Spring aspect call on custom annotation on interface method
Asked Answered
A

3

6

I have this interface:

public interface FakeTemplate {

    @CustomAnnotation
    void foo() {

    }

}

And this implementation of the interface:

@Component
public FakeImpl implements FakeTemplate {

    @Override
    public void foo() {
        //Do Stuff
    }

}

And this aspect:

@Aspect
@Component
public class CustomAspect {

    @Before(value = "@annotation(com.fake.CustomAnnotation)")
    public void doStuffBefore(JoinPoint joinPoint} {

    }

}

I'm using spring with AspectJ enabled using: @EnableAspectJAutoProxy(proxyTargetClass = true)

My issue is that the aspect doStuffBefore method is not being called before the execution of FakeImpl's foo() method. It Does work when I put the @CustomAnnotation on FakeImpl instead of FakeTemplate, but I'd much prefer to put the annotation on FakeTemplate as it's in a separate API package and I've kind of delegated it as the place where I put all my annotations.

I'd also like to ensure that the CustomAnnotation is called on every class that implements FakeTemplate without remembering to put the annotation on all the implementation classes themselves.

Is there any way to get the advice to be called if the annotation is only on the interface class?

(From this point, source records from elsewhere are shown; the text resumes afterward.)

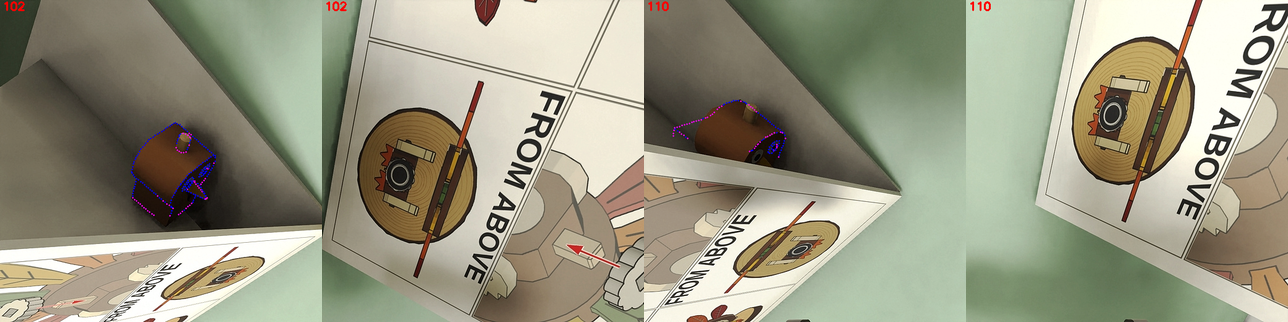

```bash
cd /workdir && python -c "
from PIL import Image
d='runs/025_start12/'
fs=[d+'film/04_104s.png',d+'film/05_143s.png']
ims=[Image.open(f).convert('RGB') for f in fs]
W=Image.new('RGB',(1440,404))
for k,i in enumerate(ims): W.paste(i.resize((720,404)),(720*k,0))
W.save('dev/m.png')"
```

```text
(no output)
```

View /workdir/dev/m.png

Aqueous answered 17/3, 2016 at 15:54 Comment(2)
Duplicate of this: #2848140Amphetamine
Not really, @RahulSharma , it's definitely similar, but I don't want to have to specify the interface in the aspect. I want to be able to throw the annotation on any interface and have all implementing classes of any interface the annotation is on have that advice run. I don't want to continuously have to add interface specifications to the aspect.Aqueous
G
5

Annotation inheritance doesn't work for methods in java. But you can use other pointcut expression, something like execution(public * FakeTemplate+.foo(..))

Graceless answered 17/3, 2016 at 16:32 Comment(1)
Yea, thats what I was trying to avoid. I'd like to use the annotation on multiple interfaces, so then I'd have to continuously add new interfaces to the aspect. I'm just going to add the annotation to the implementing classes, that keeps my aspect simple and, while its repeated work, makes the most sense to me. Marking your answer as correct.Aqueous
A
0

There is sort of a workaround. In your example, you can add an extra 'default' method e.g. named fooFacade to your FakeTemplate interface, annotate that with your @CustomAnnotation, and then delegate to the 'real' foo method:

public interface FakeTemplate {

    @CustomAnnotation
    default void fooFacade() {
        foo();
    }

    void foo();
}

Now whenever you call fooFacade(), execution of the pointcut on @CustomAnnotation will be triggered.

Almanza answered 11/5, 2020 at 14:47 Comment(1)
Ha, that's pretty clever. Not very pretty, but clever.Tribade
F
0

This is NOT implemented so far.

See https://github.com/spring-projects/spring-framework/issues/22311

Fogle answered 18/7 at 9:20 Comment(0)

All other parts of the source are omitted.